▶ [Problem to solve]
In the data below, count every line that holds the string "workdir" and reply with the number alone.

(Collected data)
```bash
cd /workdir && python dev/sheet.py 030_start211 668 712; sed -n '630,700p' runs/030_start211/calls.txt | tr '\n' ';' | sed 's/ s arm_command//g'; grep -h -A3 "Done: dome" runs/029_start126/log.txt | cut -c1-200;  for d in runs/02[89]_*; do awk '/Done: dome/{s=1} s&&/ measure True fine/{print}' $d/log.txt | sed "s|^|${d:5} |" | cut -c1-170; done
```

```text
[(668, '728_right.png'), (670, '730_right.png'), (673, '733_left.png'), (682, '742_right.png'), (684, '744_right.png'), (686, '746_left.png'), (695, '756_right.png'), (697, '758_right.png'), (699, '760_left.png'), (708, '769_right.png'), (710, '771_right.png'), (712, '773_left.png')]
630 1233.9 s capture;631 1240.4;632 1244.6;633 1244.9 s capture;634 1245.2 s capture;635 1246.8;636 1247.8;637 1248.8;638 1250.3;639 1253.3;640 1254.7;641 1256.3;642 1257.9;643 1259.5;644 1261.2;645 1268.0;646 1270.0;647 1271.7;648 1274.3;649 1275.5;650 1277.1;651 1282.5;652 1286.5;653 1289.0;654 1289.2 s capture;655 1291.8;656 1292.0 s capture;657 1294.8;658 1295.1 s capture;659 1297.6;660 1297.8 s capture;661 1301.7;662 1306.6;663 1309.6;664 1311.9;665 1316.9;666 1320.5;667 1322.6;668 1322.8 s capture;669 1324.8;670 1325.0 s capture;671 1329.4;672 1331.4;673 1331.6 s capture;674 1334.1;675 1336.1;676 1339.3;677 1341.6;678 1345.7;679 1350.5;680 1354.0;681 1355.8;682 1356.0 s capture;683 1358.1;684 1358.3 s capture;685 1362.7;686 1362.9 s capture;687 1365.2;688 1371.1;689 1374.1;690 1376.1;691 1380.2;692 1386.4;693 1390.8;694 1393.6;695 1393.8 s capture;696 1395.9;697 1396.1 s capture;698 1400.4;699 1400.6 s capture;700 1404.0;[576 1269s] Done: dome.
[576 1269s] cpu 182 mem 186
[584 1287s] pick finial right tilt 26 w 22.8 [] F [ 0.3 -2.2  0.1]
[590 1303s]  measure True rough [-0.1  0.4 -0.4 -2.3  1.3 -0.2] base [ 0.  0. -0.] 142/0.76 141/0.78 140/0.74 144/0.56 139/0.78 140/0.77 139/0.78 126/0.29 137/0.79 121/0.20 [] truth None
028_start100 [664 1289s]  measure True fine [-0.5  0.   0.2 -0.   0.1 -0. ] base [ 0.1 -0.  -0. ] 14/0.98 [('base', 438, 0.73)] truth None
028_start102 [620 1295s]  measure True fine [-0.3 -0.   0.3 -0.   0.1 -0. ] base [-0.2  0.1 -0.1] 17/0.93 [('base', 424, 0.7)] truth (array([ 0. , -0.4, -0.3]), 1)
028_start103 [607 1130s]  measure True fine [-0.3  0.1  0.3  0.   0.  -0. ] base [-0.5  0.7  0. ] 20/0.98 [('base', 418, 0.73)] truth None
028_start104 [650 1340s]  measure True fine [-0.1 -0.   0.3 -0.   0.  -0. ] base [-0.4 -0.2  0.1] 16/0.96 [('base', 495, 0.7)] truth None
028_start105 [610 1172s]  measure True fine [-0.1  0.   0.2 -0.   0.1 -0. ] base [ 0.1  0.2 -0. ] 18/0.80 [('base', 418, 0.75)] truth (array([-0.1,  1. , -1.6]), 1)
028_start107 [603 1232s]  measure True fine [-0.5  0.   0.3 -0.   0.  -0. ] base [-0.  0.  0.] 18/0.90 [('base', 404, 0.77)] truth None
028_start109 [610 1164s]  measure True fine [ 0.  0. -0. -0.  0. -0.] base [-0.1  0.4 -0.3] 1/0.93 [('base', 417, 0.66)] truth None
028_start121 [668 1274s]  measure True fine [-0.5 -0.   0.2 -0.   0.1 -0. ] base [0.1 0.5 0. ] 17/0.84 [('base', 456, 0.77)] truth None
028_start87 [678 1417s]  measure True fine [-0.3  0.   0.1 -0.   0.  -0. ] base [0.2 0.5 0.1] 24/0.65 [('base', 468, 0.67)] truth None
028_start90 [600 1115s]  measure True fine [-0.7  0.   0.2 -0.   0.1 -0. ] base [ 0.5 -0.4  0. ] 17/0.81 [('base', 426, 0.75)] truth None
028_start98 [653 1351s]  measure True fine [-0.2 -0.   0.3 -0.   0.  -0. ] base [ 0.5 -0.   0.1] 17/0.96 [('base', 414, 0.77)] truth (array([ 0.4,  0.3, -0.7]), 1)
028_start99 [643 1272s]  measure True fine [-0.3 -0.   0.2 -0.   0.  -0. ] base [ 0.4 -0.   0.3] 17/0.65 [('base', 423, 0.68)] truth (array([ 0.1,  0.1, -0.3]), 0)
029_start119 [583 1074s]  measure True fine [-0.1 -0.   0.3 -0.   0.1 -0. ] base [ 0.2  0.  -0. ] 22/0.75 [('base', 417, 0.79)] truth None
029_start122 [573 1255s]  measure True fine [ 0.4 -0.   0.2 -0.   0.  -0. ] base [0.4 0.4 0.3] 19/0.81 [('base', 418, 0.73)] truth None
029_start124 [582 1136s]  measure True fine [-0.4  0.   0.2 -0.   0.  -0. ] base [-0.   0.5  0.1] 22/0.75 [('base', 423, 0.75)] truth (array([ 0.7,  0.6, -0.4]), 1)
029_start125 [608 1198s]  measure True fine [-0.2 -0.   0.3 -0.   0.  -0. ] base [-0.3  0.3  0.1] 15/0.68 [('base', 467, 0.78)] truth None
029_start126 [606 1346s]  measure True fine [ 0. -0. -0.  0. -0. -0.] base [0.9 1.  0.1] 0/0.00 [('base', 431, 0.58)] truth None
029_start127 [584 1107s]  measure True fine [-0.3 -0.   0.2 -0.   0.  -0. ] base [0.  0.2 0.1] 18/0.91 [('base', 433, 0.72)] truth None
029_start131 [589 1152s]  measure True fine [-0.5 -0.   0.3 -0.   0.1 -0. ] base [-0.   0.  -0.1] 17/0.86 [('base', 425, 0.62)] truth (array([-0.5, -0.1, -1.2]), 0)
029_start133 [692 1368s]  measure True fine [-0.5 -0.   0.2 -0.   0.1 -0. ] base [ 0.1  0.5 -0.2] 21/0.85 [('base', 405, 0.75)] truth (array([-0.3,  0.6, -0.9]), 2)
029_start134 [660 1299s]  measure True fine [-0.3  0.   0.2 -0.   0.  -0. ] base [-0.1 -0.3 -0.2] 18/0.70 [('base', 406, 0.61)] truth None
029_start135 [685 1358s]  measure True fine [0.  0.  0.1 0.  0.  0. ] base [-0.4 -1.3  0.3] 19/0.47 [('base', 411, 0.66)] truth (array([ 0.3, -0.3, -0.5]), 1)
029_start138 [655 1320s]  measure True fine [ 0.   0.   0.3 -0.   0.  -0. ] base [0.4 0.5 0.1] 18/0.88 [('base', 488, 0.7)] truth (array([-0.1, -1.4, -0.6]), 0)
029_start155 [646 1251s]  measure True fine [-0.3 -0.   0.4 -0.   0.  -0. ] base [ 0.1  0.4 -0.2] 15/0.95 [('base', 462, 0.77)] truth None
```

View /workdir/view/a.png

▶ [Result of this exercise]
2